李世賢望向染傾,他深深的鞠了一躬,平靜的道,“啓稟皇上,皇后,微臣得知二弟玷污了南宮小姐的名聲,所以甘願迎娶南宮小姐,算是對南宮小姐的補償。”
皇后笑了笑,“這件事本宮也有耳聞,只是不知道李大公子指的那位小姐究竟是誰?”
染傾眯起美眸,只見對方的手朝着自己的方向指了過來,她笑意更加深邃清冷,她早已料到李世賢會這麼說,一點也不奇怪,對方一定是受了皇后的指使,可她一點也不覺得李世賢是會受皇后命令做出這樣違背良心的事,想必一定是受了皇后威脅。

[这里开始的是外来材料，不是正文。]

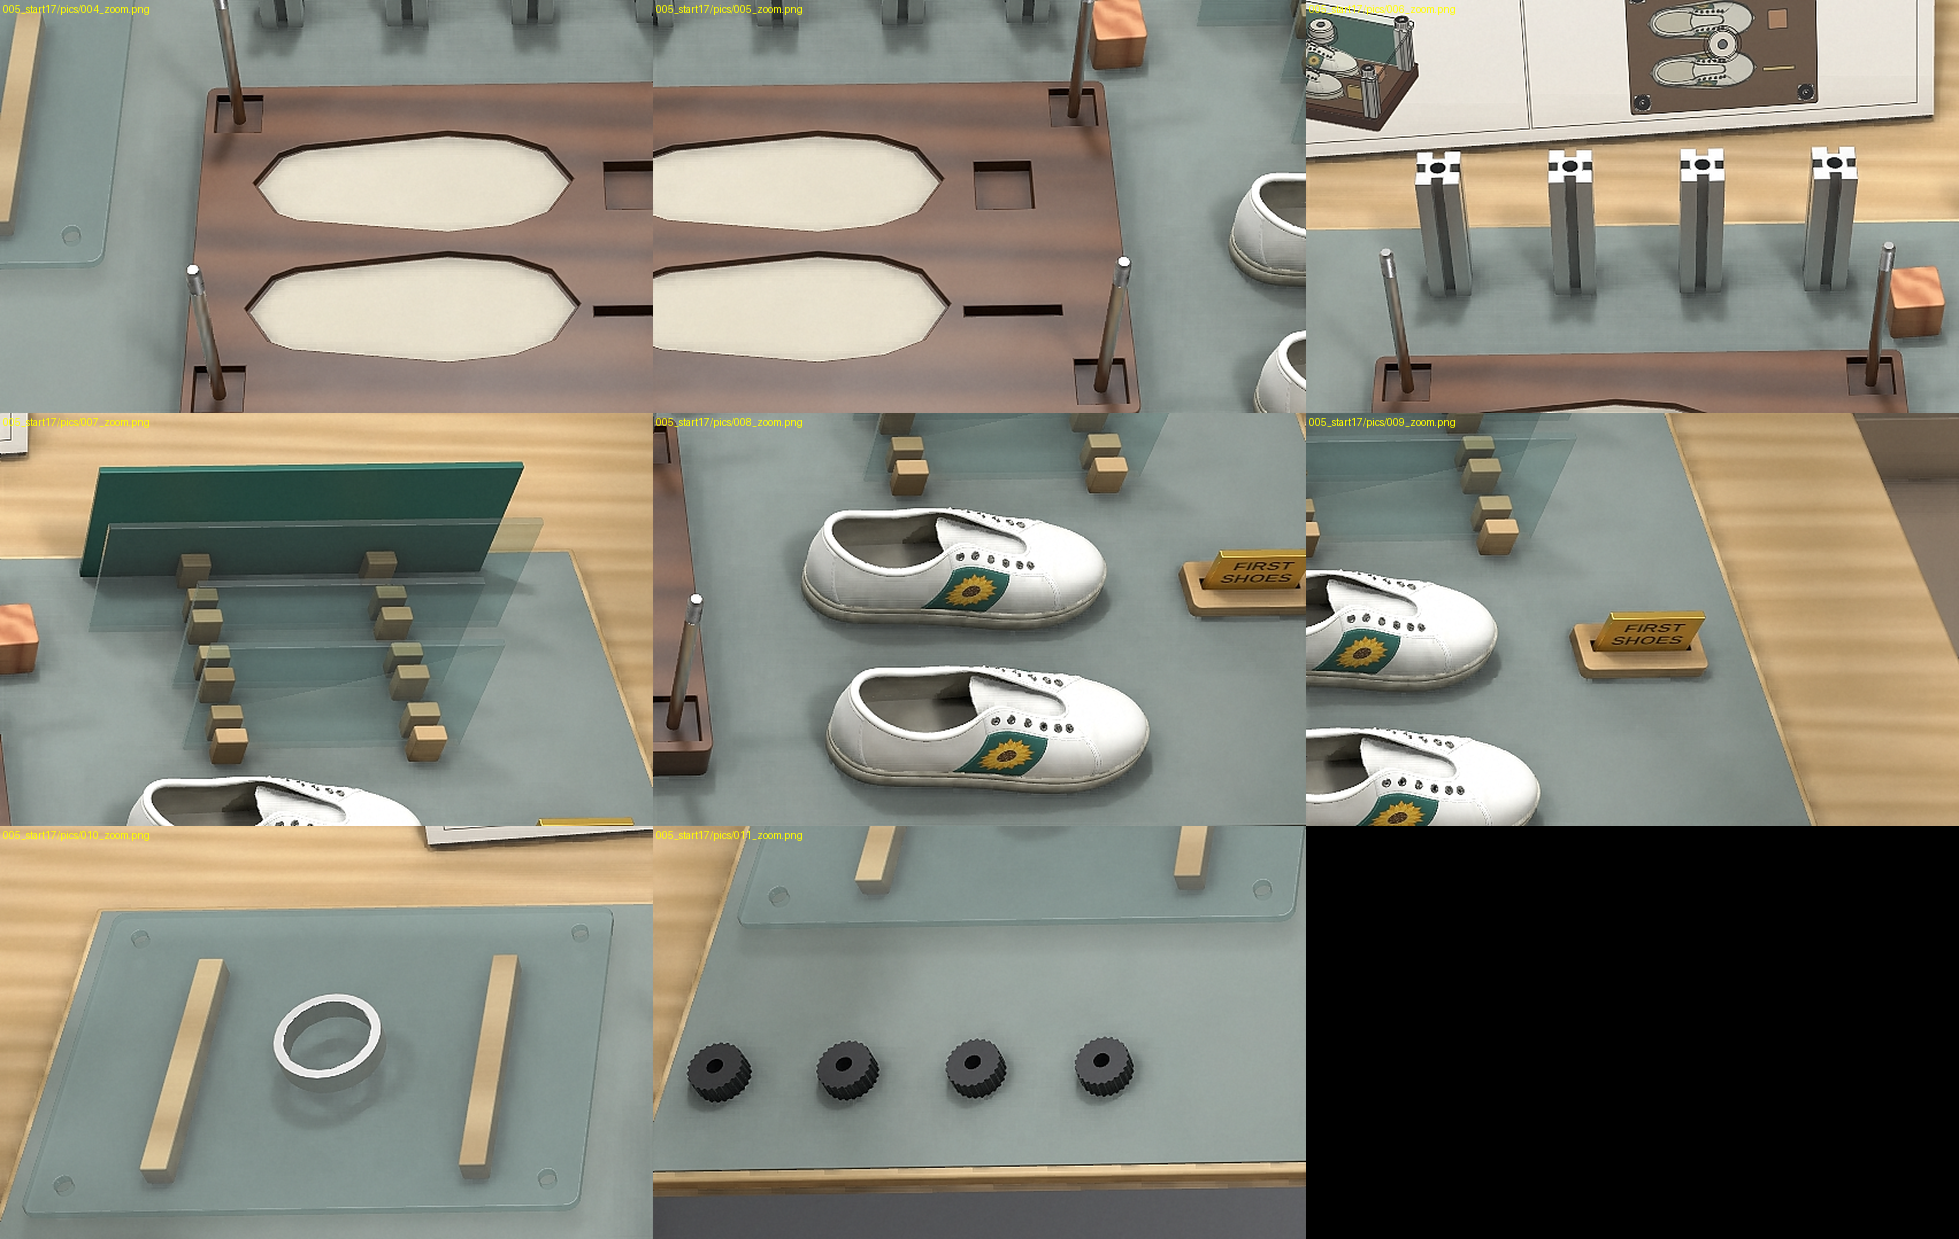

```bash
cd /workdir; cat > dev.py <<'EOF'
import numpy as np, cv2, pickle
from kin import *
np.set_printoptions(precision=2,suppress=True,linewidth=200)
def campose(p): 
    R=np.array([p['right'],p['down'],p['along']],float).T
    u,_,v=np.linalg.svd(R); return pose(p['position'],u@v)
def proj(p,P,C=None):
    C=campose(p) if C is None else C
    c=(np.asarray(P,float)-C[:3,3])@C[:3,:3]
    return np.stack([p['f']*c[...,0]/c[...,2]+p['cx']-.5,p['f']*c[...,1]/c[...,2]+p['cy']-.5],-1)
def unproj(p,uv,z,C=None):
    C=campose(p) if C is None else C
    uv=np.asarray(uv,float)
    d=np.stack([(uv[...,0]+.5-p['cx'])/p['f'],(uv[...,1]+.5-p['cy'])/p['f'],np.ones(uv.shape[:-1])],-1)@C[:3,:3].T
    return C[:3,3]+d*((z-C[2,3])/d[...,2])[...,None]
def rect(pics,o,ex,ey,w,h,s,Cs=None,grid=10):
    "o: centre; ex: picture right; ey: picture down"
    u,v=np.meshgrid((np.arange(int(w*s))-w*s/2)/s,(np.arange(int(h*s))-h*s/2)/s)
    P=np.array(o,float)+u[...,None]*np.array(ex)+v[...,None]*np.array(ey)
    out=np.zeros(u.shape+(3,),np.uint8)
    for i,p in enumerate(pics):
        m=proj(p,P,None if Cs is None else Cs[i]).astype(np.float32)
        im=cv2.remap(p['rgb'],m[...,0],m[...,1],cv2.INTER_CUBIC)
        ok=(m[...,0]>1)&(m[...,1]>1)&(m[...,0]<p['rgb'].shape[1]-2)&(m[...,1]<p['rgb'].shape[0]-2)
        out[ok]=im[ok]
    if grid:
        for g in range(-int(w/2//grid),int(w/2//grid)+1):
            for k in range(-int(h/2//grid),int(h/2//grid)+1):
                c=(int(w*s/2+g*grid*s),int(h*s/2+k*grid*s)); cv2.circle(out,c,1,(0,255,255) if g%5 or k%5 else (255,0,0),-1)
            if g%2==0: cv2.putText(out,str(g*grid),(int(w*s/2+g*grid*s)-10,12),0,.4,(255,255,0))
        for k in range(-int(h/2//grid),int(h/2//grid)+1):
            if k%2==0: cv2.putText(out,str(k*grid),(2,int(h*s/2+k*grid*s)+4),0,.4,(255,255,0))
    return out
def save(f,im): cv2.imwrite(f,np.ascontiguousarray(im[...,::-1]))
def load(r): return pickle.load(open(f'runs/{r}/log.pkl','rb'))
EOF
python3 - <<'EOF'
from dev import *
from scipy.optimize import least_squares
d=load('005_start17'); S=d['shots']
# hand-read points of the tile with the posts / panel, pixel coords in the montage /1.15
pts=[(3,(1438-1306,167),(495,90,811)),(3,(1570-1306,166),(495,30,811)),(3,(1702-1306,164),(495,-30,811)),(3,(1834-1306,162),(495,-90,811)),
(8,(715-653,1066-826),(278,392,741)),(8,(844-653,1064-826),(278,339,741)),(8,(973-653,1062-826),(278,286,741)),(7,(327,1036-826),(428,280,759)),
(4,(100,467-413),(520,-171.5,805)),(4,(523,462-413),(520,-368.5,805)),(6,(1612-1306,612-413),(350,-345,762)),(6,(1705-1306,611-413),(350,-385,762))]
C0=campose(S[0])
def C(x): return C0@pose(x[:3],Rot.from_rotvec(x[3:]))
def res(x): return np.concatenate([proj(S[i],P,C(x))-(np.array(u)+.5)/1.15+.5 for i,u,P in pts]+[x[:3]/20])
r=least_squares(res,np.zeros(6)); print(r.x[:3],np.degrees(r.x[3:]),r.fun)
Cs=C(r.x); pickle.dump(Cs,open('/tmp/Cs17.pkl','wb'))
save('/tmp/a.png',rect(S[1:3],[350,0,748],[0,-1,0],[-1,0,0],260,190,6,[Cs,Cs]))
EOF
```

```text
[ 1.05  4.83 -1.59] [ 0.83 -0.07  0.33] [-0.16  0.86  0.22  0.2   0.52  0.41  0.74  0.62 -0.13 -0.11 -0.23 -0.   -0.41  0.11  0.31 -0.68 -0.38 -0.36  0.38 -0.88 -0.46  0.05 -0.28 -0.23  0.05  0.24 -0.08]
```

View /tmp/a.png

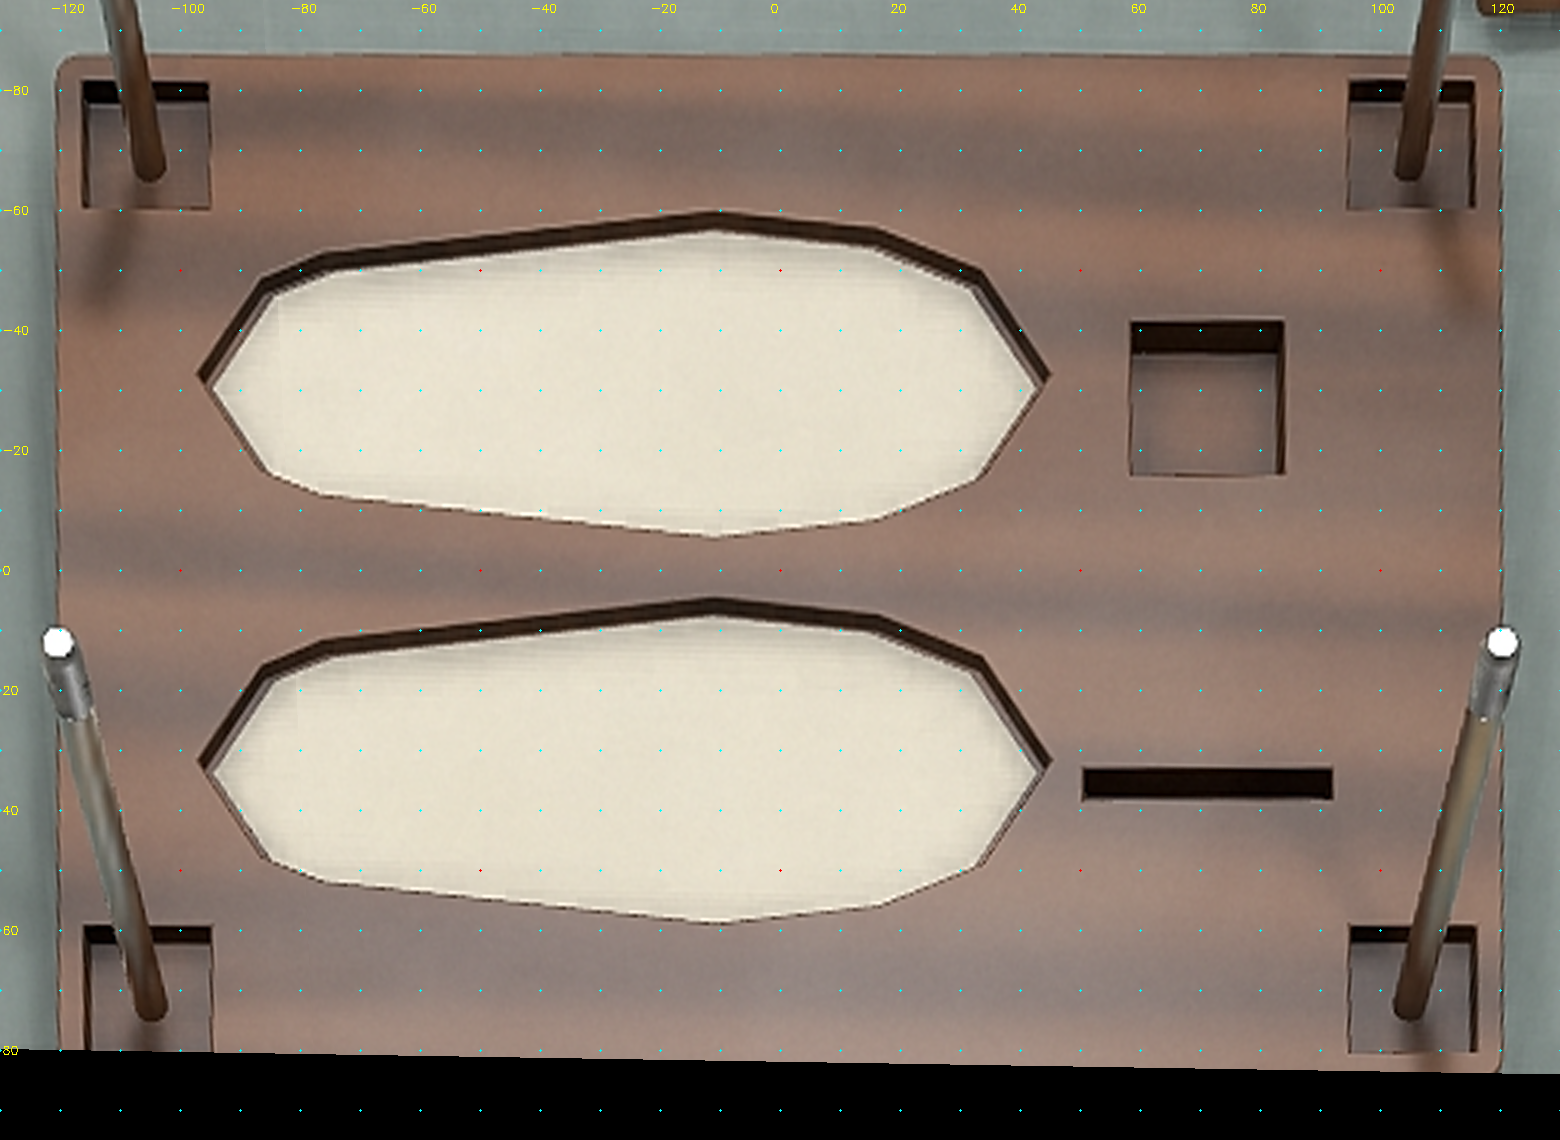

不過既然對方背叛了她,那麼她也沒必要顧全對方,染傾輕輕一笑,在衆人一片喧譁之中,她漫不經心的走到了人羣之中,笑意幽靜,“皇上,皇后,姐姐與李家大少爺都認爲與李家二公子苟且之人是我,染傾平白無故受了這不白之冤,着實覺得奇怪,只不過,這件事究竟是怎樣,還請皇上皇后給染傾一個辯解的機會。”
皇后嘴角噙着一抹諷刺,“辯解?南宮小姐做出這樣傷風敗俗的事,還有什麼需要辯解的?”
染傾美眸幽然深邃,輕輕一笑,“皇后娘娘,女兒家的名節極其重要,想必皇后娘娘也知道,那麼這件事究竟真相如何,怎麼能憑藉這二人的一面之詞就認定了是染傾與李家的二少爺苟且,而不是另有其人呢?”